Dans les couloirs du lycée, chaque rire me semblait dirigé contre moi. Je savais que c'était probablement dans ma tête, que la plupart de mes camarades avaient d'autres préoccupations que mon cas. Mais la frontière entre la paranoïa et la vigilance raisonnable était devenue floue depuis quelque temps, et je ne savais plus très bien de quel côté je me trouvais.

Pauline n'était pas encore là. Je me suis réfugiée près du grand érable, à l'écart du flux des élèves qui arrivaient par vagues, et j'ai sorti mon téléphone pour me donner une contenance. C'est là que je les ai vues.

Julie, Clara et Anaïs, réunies près des bancs à l'autre bout de la cour.

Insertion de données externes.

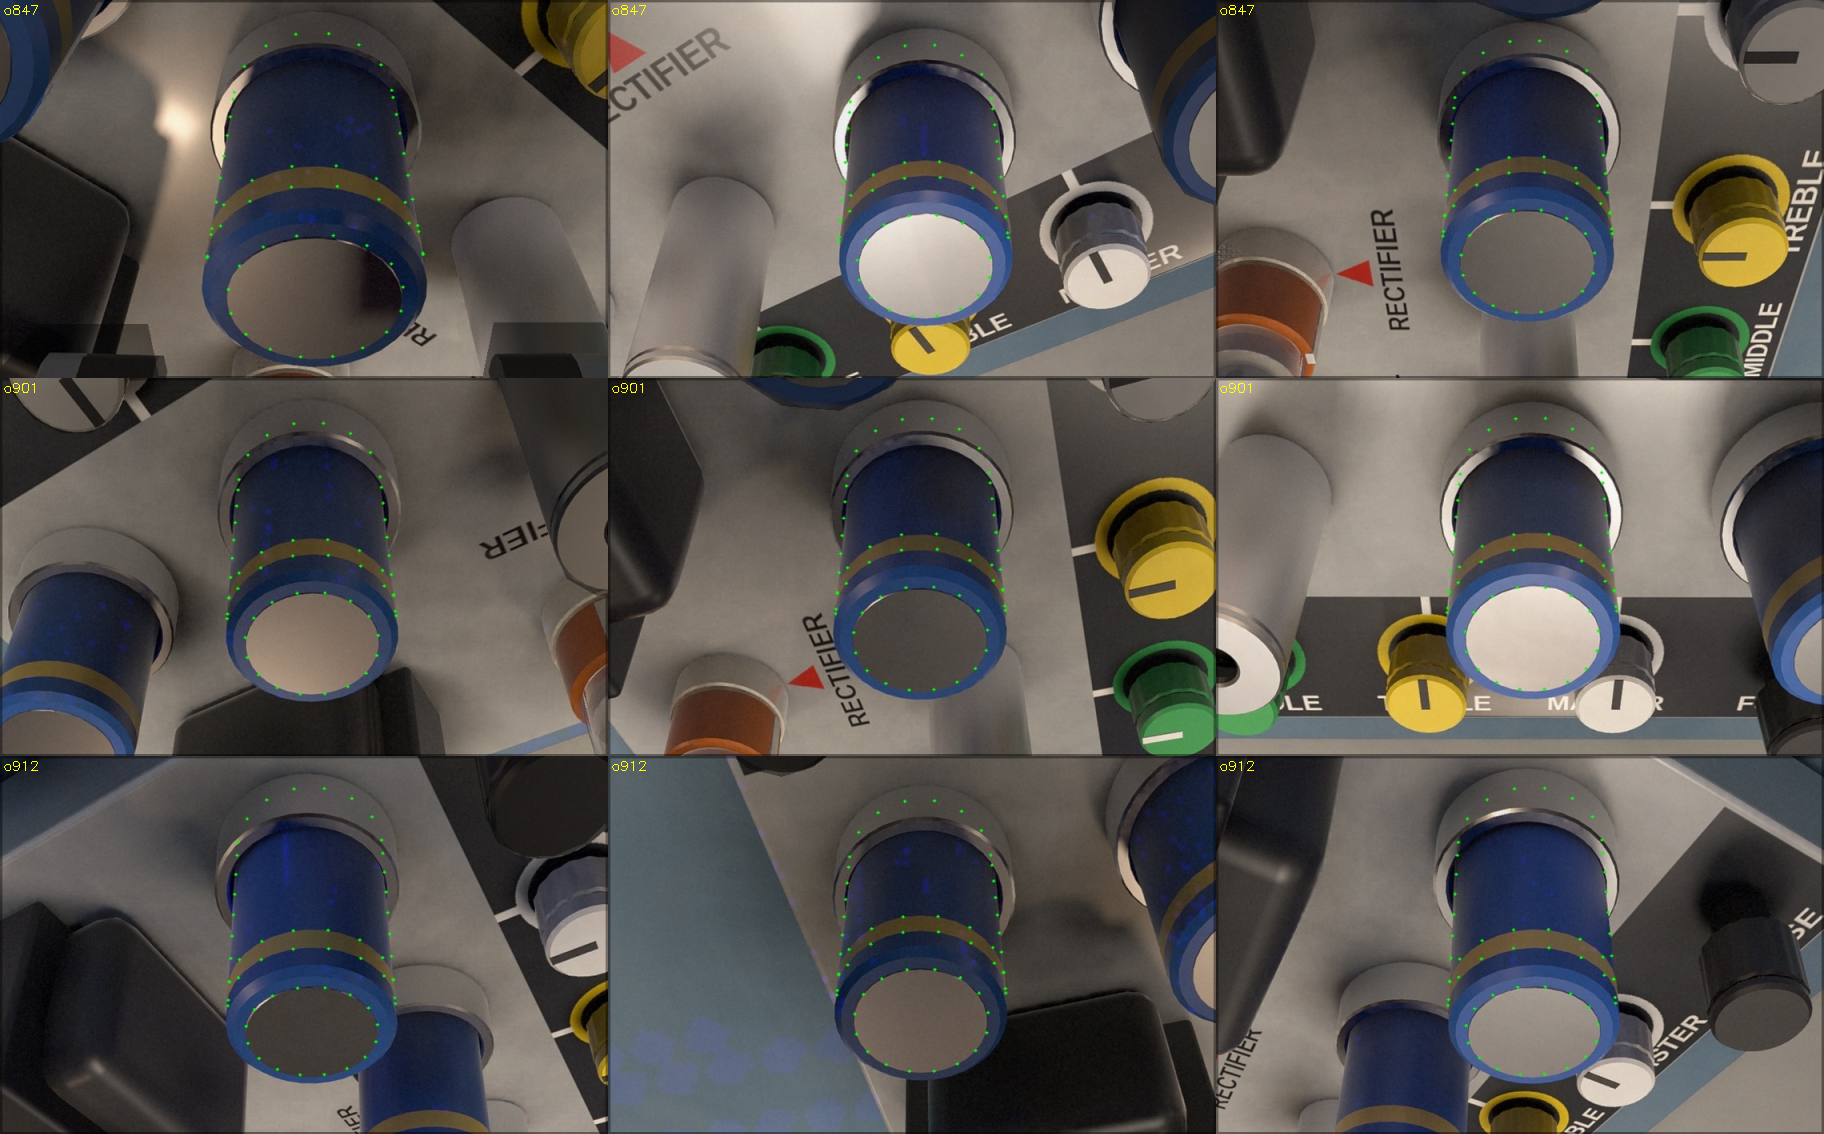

Elles formaient ce cercle fermé qu'elles adoptaient quand elels ne voulaient pas être entendues, têtes rapprochées, voix basses. Julie parlait, les deux autres écoutaient. Quelque chose dans leur posture m'a immédiatement alertée, une tension dans leurs épaules, des sourires qui n'avaient rien d'anodin. 

J'aurais du rester où j'étais.

Je me suis approchée lentement, longeant le mur, feignant de chercher quelque chose dans mon sac. Quelques mètres suffisaient pour entendre, si je tendais l'oreille.

- Sérieux, hier c'était trop, disait Julie, avec dans la voix cette satisfaction particulière qui me donnait la nausée.

Clara hocha la tête, puis son rire aigu perça le brouhaha ambiant.

- Elle est tellement prévisible. Tu fais ça, et elle part en vrille direct.

Elles ont brièvement imité mon éclat de rire, cette façon que j'avais de me plier en deux sans pouvoir m'en empêcher. C'était une imitation cruelle et précise, et mes joues se sont mises à brûler comme si j'avais reçu une gifle. 

Puis Julie a dit autre chose, et cette fois j'ai senti quelque chose se contracter dans ma poitrine.

- J'ai une idée pour la prochaine fois. On pourrait l'attacher. Juste pour voir combien de temps elle tient.

Un silence, puis les rires de Clara et d'Anaïs ont fusé, trop forts, trop vite.

- Attacher Lilou ? fit Anaïs, partagée entre le choc et l'amusement.

- Ouais, répondit Julie en haussant les épaules, avec ce ton faussement innocent qui signifiait exactement le contraire. Genre, juste les mains. Ou les pieds. Et on voit ce que ça donne.

Tu paris qu'elle ne tiendrait même pas dix secondes ? ajouta Clara.